WolframAlpha gives a real closed form for this definite integral:
$$\int_{-\infty}^{+\infty } \arctan\left(\dfrac{1}{1+x^2}\right)dx = \sqrt{2\left(\sqrt{2}-1\right)}\;\pi$$
Yet, the formula it gives for the indefinite integral uses $i$.
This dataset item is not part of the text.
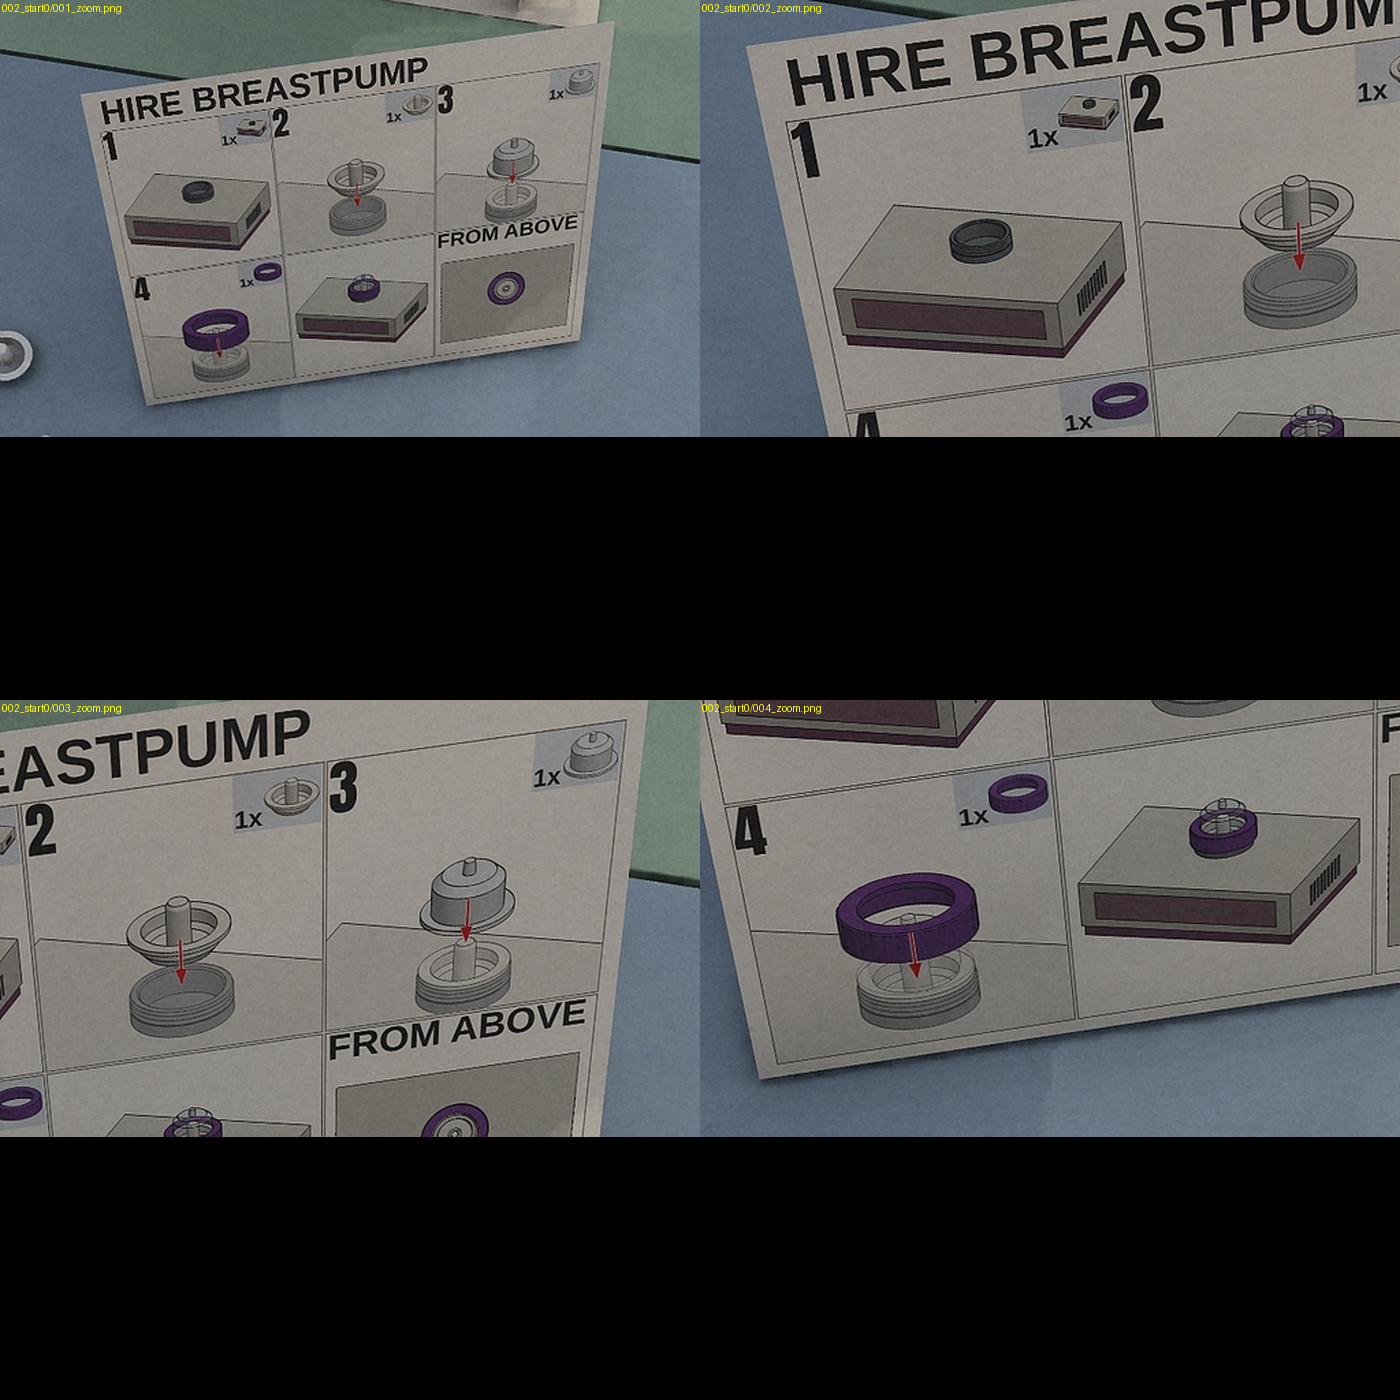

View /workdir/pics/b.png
$$\int \tan^{-1}\left(\frac{1}{x^2 + 1}\right) dx = x \tan^{-1}\left(\frac{1}{x^2 + 1}\right)
+ 2 \left(
\frac{\tan^{-1}\left(\frac{x}{\sqrt{1 - i}}\right)}{(1 - i)^{3/2}}
+
\frac{\tan^{-1}\left(\frac{x}{\sqrt{1 + i}}\right)}{(1 + i)^{3/2}}
\right) + C$$
Why isn't the definite integral non-real?
Answer
First of all, it is real because it converges and because $\arctan\left(\frac1{1+x^2}\right)$ is a real number for every $x\in \mathbb R$.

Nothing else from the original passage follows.